All of this led to Michael’s posthumous fame as a magician, clouding his reputation as a scientist and translator, which is in any event controversial. Roger Bacon referred to Michael as “a notable inquirer into matter, motion, and the course of the constellations,” but at the same time he listed him among those translators who “understood neither sciences nor languages, not even Latin,” and said that his translations were for the most part done by a Jew named Andrew. Bacon credits Michael with having introduced the natural philosophy of Aristotle to the Latin West, though Michael actually transmitted only three Aristotelian works.
Along with Gerbert d’Aurillac, Michael was said to have sold his soul to the devil in exchange for his knowledge of the black arts and the magic of science. Dante writes of him in canto 20 of the Inferno, where he is pointed out in the fourth ditch of the eighth circle of Hell, among the other diviners: “That other, round the loins / So slender of his shape, was Michael Scot / Practised in every slight of magic wile.”
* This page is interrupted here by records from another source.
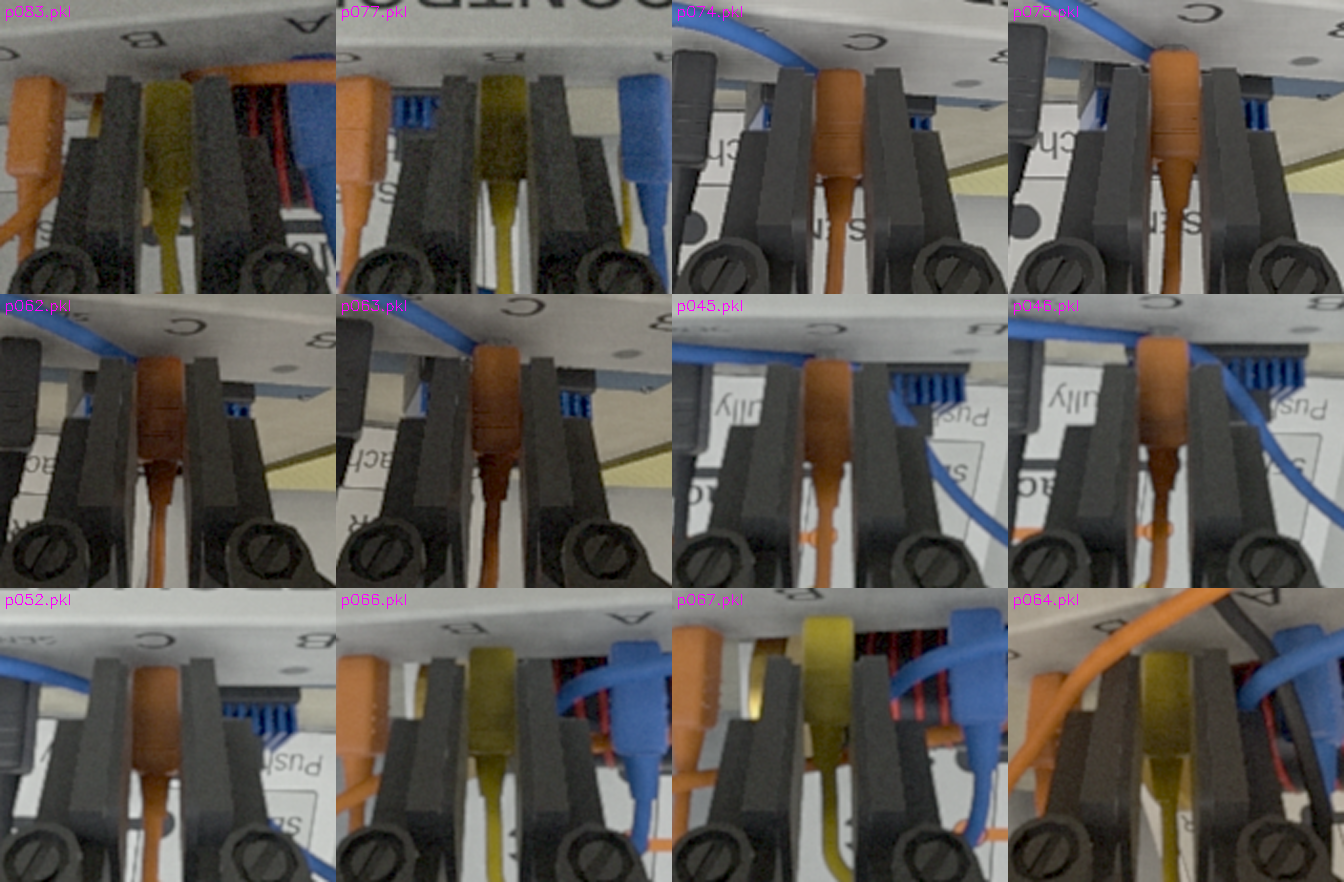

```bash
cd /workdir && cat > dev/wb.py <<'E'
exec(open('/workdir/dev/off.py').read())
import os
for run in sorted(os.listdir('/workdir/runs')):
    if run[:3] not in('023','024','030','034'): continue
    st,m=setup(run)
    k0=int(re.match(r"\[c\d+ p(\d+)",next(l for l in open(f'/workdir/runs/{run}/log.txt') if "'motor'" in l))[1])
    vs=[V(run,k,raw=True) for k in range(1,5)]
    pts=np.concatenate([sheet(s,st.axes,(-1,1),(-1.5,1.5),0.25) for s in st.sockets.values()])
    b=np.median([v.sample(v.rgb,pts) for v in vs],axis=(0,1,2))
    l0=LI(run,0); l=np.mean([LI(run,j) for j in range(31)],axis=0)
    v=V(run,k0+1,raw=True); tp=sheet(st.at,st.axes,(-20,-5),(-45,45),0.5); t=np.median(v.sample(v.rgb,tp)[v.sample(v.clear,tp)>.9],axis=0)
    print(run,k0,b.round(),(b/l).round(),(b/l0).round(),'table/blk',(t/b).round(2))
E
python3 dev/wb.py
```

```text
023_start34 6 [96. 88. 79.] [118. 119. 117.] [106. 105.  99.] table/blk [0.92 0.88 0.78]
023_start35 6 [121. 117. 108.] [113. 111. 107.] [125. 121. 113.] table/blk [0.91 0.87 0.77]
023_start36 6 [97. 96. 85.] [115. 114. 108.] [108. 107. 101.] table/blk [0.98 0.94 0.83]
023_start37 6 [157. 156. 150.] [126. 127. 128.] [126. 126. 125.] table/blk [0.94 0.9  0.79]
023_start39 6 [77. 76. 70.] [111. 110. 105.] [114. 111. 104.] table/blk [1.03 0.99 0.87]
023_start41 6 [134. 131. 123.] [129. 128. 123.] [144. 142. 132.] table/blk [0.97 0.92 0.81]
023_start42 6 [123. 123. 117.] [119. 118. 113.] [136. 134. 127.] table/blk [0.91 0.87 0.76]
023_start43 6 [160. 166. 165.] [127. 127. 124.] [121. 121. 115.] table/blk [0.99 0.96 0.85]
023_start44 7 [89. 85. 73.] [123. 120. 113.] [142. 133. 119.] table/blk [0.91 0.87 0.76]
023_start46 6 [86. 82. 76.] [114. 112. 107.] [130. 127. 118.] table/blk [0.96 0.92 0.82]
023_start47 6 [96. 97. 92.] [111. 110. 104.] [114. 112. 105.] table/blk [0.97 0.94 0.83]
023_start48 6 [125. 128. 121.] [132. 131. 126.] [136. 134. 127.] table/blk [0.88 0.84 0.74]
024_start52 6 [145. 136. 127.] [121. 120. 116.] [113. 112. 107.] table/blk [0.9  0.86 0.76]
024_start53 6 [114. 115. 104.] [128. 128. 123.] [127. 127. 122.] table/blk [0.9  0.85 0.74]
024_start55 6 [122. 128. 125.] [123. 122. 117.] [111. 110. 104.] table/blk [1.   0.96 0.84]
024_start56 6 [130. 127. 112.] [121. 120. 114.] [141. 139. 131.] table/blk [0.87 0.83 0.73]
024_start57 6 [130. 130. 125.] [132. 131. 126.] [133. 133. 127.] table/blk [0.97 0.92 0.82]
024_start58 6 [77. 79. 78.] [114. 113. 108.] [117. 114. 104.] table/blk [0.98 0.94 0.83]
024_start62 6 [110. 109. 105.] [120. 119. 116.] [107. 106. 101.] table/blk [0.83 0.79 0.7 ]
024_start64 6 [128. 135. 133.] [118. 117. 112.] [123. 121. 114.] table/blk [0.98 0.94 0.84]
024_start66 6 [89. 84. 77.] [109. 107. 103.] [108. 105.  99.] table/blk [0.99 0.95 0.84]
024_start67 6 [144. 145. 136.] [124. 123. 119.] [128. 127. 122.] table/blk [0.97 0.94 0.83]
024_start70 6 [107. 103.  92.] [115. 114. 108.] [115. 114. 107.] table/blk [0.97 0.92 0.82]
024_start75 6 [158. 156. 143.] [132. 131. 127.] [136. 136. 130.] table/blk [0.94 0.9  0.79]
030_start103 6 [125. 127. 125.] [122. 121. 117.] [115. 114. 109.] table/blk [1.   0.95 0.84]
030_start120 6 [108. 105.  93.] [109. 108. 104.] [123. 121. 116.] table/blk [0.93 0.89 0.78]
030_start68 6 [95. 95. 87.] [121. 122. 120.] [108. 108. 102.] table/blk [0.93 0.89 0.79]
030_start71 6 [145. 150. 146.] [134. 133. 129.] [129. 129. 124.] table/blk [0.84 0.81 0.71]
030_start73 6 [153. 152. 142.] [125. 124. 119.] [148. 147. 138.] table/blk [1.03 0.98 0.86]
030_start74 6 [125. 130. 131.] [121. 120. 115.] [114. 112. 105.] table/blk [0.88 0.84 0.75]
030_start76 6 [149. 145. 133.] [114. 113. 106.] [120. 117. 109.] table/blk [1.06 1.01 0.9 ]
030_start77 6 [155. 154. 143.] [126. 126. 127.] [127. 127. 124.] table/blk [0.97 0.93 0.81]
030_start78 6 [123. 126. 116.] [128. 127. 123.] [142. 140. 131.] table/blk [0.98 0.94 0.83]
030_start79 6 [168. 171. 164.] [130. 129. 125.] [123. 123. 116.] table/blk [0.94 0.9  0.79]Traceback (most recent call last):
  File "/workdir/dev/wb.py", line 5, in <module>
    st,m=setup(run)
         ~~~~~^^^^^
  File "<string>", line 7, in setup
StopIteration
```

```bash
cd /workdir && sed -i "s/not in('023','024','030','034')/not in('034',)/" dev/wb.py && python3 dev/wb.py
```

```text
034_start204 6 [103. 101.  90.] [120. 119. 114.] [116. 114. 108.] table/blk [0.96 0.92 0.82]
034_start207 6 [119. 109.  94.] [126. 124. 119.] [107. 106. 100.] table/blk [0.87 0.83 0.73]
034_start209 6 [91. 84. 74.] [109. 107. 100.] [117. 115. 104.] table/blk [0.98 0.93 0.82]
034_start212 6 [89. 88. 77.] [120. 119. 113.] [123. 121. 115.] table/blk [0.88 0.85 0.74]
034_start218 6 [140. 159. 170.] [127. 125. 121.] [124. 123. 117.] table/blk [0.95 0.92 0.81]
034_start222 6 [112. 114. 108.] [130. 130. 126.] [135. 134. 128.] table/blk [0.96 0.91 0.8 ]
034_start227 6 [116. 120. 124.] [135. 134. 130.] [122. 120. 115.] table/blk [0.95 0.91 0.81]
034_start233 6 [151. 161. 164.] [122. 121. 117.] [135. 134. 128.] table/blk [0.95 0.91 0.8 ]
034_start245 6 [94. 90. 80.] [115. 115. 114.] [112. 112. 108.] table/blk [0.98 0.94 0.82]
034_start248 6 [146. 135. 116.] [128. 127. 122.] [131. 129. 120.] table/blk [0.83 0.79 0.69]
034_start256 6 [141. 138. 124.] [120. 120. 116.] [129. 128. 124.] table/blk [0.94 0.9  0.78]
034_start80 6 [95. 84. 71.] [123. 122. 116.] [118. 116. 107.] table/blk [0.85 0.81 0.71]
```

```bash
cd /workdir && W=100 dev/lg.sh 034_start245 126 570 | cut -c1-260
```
European science had by now outgrown the confines of the monasteries where it first developed, spreading into the outer world and interacting with Byzantine and Islamic culture, going beyond the philosophic and mathematical science of the works in the great Library of Alexandria to explore new worlds. What is more, scholarship was no longer restricted to the confines of a monastery, for the level of knowledge in the Latin West was now such that men like Gerard of Cremona and Adelard of Bath now sought out and found new sources of Greco-Islamic science, most notably ibn al-Haytham, whose work on the science of light went well beyond any work of optics produced in the Greek world. And the first step in creating institutions of higher learning had been taken in the foundation of the medical school in Salerno, with its curriculum based on both Greek and Islamic medicine.
These advances had been largely due to the political stability in western Europe at the beginning of the second Christian millennium, which fostered the growth of commerce and increased prosperity. Technological advances such as the improvement and wider use of the waterwheel and the rotation of crops created a much greater agricultural output. This led to a population explosion, and it is estimated that between the years 1000 and 1200 the population of western Europe may have increased by as much as a factor of four. There was an even greater increase in the urban population, which led to more economic opportunity, stimulating intellectual interchange, and the creation of schools, including the first universities of western Europe. The Dark Ages were definitely over; modern Europe was emerging, and with it European science.
Michael Scot is believed to have died in 1236 in Germany, where he had accompanied the emperor Frederick. By that time almost all of Graeco-Islamic science that would be translated from Arabic into Latin was available in western Europe, setting the stage for the next phase of the program, translating works directly from Greek into Latin.